Audrey Kwon

Personal information
- National team: United States
- Born: June 16, 2006 (age 20) Seoul, South Korea
- Home town: Los Angeles, California, U.S.
- Height: 5 ft 3 in (160 cm)

Sport
- Sport: Artistic swimming
- Club: La Mirada Aquabelles

Medal record
Artistic swimming
Representing United States
Olympic Games
| Silver medal – second place | 2024 Paris | Team |
World Championships
| Silver medal – second place | 2023 Fukuoka | Team acrobatic routine |
| Bronze medal – third place | 2023 Fukuoka | Team technical routine |
| Bronze medal – third place | 2024 Doha | Team acrobatic routine |
| Bronze medal – third place | 2024 Doha | Team free routine |
Pan American Games
| Silver medal – second place | 2023 Santiago | Team |

= Audrey Kwon =

South Korean-American synchronised swimmer (born 2006)

Audrey Kwon (born June 16, 2006) is a South Korean-American synchronised swimmer.

== Early life ==
Kwon moved to the United States when she was two years old.

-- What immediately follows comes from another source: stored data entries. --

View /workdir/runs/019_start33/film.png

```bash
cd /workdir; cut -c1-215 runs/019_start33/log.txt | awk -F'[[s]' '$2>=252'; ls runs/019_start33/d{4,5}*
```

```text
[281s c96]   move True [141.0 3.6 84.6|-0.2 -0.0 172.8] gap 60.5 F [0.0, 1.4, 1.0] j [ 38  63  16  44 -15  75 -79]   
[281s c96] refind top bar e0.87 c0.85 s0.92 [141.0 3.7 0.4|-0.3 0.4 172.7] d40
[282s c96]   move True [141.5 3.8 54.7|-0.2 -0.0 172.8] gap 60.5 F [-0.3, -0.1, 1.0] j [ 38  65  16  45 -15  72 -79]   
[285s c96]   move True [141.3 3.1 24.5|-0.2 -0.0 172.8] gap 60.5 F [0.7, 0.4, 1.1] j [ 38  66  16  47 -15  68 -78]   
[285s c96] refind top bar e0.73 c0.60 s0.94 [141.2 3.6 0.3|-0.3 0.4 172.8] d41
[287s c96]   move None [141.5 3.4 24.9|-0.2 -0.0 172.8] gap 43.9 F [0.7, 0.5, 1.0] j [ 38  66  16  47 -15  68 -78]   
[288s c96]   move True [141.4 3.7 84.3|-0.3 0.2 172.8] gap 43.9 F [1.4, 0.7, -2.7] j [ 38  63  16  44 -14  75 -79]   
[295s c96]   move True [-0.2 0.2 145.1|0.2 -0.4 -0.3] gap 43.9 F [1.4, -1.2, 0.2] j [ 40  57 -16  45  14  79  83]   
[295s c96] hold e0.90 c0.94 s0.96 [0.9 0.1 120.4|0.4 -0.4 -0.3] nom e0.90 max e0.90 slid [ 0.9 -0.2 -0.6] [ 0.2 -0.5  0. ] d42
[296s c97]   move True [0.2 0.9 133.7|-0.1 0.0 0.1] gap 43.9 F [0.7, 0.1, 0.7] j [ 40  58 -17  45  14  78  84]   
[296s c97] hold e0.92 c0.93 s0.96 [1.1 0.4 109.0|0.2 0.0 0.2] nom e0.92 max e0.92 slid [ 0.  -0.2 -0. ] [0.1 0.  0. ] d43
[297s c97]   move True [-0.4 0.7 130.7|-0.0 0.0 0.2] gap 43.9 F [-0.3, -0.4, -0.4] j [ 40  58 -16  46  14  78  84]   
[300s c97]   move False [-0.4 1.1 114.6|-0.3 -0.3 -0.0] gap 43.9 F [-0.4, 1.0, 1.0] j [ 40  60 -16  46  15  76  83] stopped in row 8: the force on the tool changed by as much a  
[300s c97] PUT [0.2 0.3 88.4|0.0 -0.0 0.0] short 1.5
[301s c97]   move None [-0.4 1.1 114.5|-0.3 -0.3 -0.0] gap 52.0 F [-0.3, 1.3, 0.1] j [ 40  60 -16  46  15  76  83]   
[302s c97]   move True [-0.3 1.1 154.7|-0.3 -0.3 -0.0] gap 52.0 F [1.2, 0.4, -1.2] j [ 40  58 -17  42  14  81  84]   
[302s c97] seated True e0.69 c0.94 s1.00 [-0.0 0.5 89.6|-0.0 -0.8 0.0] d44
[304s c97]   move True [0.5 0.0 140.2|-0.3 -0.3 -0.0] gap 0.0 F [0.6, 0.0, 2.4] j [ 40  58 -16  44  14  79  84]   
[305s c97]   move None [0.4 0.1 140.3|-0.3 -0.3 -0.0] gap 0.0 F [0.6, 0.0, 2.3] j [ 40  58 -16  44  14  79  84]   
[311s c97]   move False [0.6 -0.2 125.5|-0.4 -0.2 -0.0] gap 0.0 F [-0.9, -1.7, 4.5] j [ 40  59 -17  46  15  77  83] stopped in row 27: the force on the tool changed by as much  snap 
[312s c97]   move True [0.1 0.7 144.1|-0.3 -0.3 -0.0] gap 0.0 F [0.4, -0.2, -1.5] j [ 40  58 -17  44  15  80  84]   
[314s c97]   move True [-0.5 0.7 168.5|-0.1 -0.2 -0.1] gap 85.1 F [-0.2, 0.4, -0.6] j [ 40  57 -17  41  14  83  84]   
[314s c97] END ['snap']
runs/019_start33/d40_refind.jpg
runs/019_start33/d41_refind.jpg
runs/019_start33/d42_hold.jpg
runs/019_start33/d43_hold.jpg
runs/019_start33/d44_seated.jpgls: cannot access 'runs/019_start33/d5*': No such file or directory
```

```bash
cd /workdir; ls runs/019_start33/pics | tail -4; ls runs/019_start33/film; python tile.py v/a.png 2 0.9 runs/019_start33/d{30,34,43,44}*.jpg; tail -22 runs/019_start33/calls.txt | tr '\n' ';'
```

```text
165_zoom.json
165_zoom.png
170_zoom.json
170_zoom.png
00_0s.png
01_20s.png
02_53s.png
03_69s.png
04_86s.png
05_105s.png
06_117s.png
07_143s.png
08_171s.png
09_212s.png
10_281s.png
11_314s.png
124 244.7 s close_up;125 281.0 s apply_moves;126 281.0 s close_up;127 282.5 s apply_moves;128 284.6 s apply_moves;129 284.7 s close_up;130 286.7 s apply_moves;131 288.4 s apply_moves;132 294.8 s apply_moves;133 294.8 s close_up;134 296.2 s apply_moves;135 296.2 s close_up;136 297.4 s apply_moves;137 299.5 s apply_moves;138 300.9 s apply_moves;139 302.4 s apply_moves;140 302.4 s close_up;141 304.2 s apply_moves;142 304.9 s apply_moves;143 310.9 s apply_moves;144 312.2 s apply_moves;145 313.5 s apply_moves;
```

She began artistic swimming when she was eight.

==Career==
In July 2023 at the World Championships in Fukuoka, Kwon was part of the American team that won silver in the team acrobatic routine and bronze in the team technical routine. In November 2023 at the Pan American Games in Santiago, she was part of the American team that took silver in the team event. In February 2024 at the World Championships in Doha, Kwon was part of the American team that won bronze in the acrobatic team routine and team free routine. Kwon was part of the swim team that won silver during the 2024 Summer Olympics.